Saat itu, segenap tim Phapros menyadari banyak orang belum terbiasa berkendara jarak jauh, apalagi dengan alat transportasi yang masih sederhana, di jalan yang kondisinya belum rata pula. Mabuk perjalanan pun tak terelakkan bagi sebagian orang.
Menangkap peluang, Phapros meluncurkan Antimo.
“Merek Antimo ini pun diambil dari kata ‘Antimabok’,” ujar Ida.
Kontribusi Antimo terhadap pendapatan Phapros
Proses pengembangan Antimo tidak instan. Saat itu, butuh waktu 3–5 tahun untuk mengembangkan produk tablet. Jika dihitung dari masa uji coba hingga formula siap diproduksi massal, maka Ida memperkirakan waktunya lebih dari 3 tahun.
Antimo sendiri lahir sebaga produk kedua Phapros. Yang pertama Livron B Plex, multivitamin yang dirilis enam tahun setelah Phapros didirikan pada 1954.

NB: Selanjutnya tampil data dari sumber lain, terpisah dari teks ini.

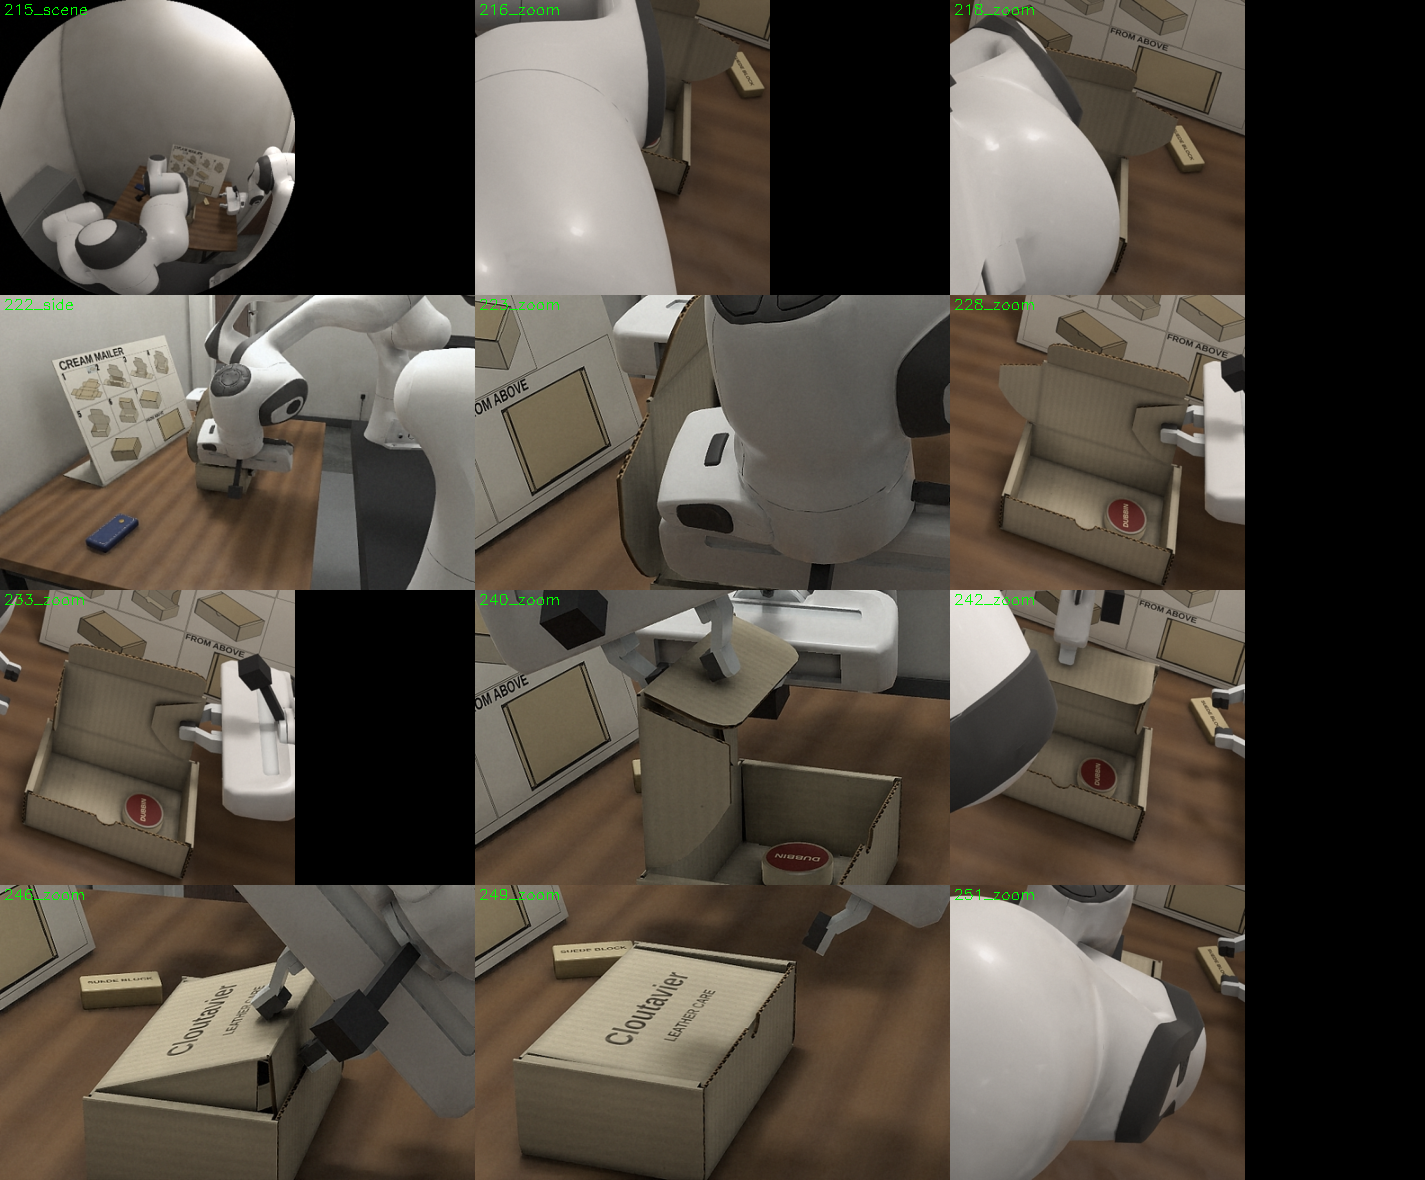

Hingga saat ini, keduanya termasuk produk andalan perseroan.
“Jadi kalau kita bicara produk pareto, ada Antimo salah satunya,” katanya menyinggung istilah "pareto" yang berarti "andalan".
Kontribusi Antimo terhadap pendapatan Phapros mencapai 12–15 persen per tahun. Bila mengacu pendapatan Phapros pada sembilan bulan awal 2023, yakni Rp771,91 miliar, maka kontribusi Antimo Rp93,59 miliar–116,99 miliar.
Namun, nilai Antimo lebih dari sekadar angka itu. Ida sendiri mengaku tidak bisa membayangkan seperti apa Phapros tanpa salah satu obat OTC (over the counter) itu. Menurutnya, Antimo adalah salah satu tulang punggung bagi Phapros.
Kini, masa depan Antimo ada di pundak Ida dan tim. Namun, apakah Ida terbebani?
“Dibanding merasa terbebani, yang dirasakan justru bangga bisa jadi bagian dari perjalanan Phapros,” ujar Ida.